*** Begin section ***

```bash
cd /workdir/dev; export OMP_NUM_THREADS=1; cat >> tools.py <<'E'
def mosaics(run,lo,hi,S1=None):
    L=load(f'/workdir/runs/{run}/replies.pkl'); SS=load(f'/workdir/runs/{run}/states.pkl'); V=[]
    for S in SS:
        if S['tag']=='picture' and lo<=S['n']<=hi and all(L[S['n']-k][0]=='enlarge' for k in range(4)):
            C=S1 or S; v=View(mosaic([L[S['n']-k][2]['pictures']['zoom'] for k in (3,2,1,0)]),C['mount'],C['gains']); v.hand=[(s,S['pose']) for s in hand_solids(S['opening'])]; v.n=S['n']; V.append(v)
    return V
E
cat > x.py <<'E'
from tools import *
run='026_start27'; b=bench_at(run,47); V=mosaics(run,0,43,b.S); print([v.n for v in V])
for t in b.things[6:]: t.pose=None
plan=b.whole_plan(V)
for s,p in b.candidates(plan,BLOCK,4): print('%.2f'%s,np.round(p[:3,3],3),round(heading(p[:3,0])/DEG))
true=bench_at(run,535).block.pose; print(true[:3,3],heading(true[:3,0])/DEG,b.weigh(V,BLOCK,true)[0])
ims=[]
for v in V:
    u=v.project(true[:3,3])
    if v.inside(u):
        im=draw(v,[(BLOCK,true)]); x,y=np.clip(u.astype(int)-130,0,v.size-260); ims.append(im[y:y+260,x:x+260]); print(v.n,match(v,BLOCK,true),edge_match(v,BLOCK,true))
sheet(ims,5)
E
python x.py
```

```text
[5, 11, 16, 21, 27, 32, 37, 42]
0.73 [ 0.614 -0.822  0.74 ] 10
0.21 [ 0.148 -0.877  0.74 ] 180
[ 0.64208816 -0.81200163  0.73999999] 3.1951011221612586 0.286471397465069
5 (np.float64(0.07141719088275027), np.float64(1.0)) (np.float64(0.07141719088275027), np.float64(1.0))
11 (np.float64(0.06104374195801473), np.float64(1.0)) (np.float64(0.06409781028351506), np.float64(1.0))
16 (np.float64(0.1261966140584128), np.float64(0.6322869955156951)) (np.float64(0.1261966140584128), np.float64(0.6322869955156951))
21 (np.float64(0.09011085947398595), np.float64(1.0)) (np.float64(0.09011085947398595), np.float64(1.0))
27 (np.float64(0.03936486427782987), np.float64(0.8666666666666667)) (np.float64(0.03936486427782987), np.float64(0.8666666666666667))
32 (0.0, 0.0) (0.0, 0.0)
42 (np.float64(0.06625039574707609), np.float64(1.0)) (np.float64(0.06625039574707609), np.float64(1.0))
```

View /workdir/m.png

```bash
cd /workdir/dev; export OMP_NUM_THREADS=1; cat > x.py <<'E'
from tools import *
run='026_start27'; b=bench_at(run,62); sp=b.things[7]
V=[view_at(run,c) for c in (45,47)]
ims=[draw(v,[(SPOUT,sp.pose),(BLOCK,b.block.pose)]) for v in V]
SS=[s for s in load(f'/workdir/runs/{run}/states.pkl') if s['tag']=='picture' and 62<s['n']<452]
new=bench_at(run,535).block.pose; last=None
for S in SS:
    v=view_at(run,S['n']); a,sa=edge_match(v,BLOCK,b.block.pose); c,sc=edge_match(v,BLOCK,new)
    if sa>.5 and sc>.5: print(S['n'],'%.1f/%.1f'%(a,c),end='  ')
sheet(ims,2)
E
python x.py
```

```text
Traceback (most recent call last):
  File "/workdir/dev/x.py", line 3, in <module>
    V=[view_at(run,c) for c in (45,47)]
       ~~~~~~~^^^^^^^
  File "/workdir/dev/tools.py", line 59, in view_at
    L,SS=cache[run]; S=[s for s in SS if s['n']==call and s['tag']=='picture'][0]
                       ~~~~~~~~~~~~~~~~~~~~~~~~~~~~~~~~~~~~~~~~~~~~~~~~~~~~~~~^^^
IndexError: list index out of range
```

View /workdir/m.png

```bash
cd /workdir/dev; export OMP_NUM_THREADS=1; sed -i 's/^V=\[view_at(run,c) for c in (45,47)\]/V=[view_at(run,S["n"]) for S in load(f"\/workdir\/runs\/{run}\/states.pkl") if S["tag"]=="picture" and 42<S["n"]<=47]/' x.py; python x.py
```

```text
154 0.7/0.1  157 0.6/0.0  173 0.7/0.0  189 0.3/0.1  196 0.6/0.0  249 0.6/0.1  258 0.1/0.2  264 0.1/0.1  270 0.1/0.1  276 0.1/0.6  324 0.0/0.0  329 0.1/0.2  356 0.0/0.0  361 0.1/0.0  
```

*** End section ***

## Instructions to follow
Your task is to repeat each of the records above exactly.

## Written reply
```bash
cd /workdir/dev; export OMP_NUM_THREADS=1; cat >> tools.py <<'E'
def mosaics(run,lo,hi,S1=None):
    L=load(f'/workdir/runs/{run}/replies.pkl'); SS=load(f'/workdir/runs/{run}/states.pkl'); V=[]
    for S in SS:
        if S['tag']=='picture' and lo<=S['n']<=hi and all(L[S['n']-k][0]=='enlarge' for k in range(4)):
            C=S1 or S; v=View(mosaic([L[S['n']-k][2]['pictures']['zoom'] for k in (3,2,1,0)]),C['mount'],C['gains']); v.hand=[(s,S['pose']) for s in hand_solids(S['opening'])]; v.n=S['n']; V.append(v)
    return V
E
cat > x.py <<'E'
from tools import *
run='026_start27'; b=bench_at(run,47); V=mosaics(run,0,43,b.S); print([v.n for v in V])
for t in b.things[6:]: t.pose=None
plan=b.whole_plan(V)
for s,p in b.candidates(plan,BLOCK,4): print('%.2f'%s,np.round(p[:3,3],3),round(heading(p[:3,0])/DEG))
true=bench_at(run,535).block.pose; print(true[:3,3],heading(true[:3,0])/DEG,b.weigh(V,BLOCK,true)[0])
ims=[]
for v in V:
    u=v.project(true[:3,3])
    if v.inside(u):
        im=draw(v,[(BLOCK,true)]); x,y=np.clip(u.astype(int)-130,0,v.size-260); ims.append(im[y:y+260,x:x+260]); print(v.n,match(v,BLOCK,true),edge_match(v,BLOCK,true))
sheet(ims,5)
E
python x.py
```

```text
[5, 11, 16, 21, 27, 32, 37, 42]
0.73 [ 0.614 -0.822  0.74 ] 10
0.21 [ 0.148 -0.877  0.74 ] 180
[ 0.64208816 -0.81200163  0.73999999] 3.1951011221612586 0.286471397465069
5 (np.float64(0.07141719088275027), np.float64(1.0)) (np.float64(0.07141719088275027), np.float64(1.0))
11 (np.float64(0.06104374195801473), np.float64(1.0)) (np.float64(0.06409781028351506), np.float64(1.0))
16 (np.float64(0.1261966140584128), np.float64(0.6322869955156951)) (np.float64(0.1261966140584128), np.float64(0.6322869955156951))
21 (np.float64(0.09011085947398595), np.float64(1.0)) (np.float64(0.09011085947398595), np.float64(1.0))
27 (np.float64(0.03936486427782987), np.float64(0.8666666666666667)) (np.float64(0.03936486427782987), np.float64(0.8666666666666667))
32 (0.0, 0.0) (0.0, 0.0)
42 (np.float64(0.06625039574707609), np.float64(1.0)) (np.float64(0.06625039574707609), np.float64(1.0))
```

View /workdir/m.png

```bash
cd /workdir/dev; export OMP_NUM_THREADS=1; cat > x.py <<'E'
from tools import *
run='026_start27'; b=bench_at(run,62); sp=b.things[7]
V=[view_at(run,c) for c in (45,47)]
ims=[draw(v,[(SPOUT,sp.pose),(BLOCK,b.block.pose)]) for v in V]
SS=[s for s in load(f'/workdir/runs/{run}/states.pkl') if s['tag']=='picture' and 62<s['n']<452]
new=bench_at(run,535).block.pose; last=None
for S in SS:
    v=view_at(run,S['n']); a,sa=edge_match(v,BLOCK,b.block.pose); c,sc=edge_match(v,BLOCK,new)
    if sa>.5 and sc>.5: print(S['n'],'%.1f/%.1f'%(a,c),end='  ')
sheet(ims,2)
E
python x.py
```

```text
Traceback (most recent call last):
  File "/workdir/dev/x.py", line 3, in <module>
    V=[view_at(run,c) for c in (45,47)]
       ~~~~~~~^^^^^^^
  File "/workdir/dev/tools.py", line 59, in view_at
    L,SS=cache[run]; S=[s for s in SS if s['n']==call and s['tag']=='picture'][0]
                       ~~~~~~~~~~~~~~~~~~~~~~~~~~~~~~~~~~~~~~~~~~~~~~~~~~~~~~~^^^
IndexError: list index out of range
```

View /workdir/m.png

```bash
cd /workdir/dev; export OMP_NUM_THREADS=1; sed -i 's/^V=\[view_at(run,c) for c in (45,47)\]/V=[view_at(run,S["n"]) for S in load(f"\/workdir\/runs\/{run}\/states.pkl") if S["tag"]=="picture" and 42<S["n"]<=47]/' x.py; python x.py
```

```text
154 0.7/0.1  157 0.6/0.0  173 0.7/0.0  189 0.3/0.1  196 0.6/0.0  249 0.6/0.1  258 0.1/0.2  264 0.1/0.1  270 0.1/0.1  276 0.1/0.6  324 0.0/0.0  329 0.1/0.2  356 0.0/0.0  361 0.1/0.0  
```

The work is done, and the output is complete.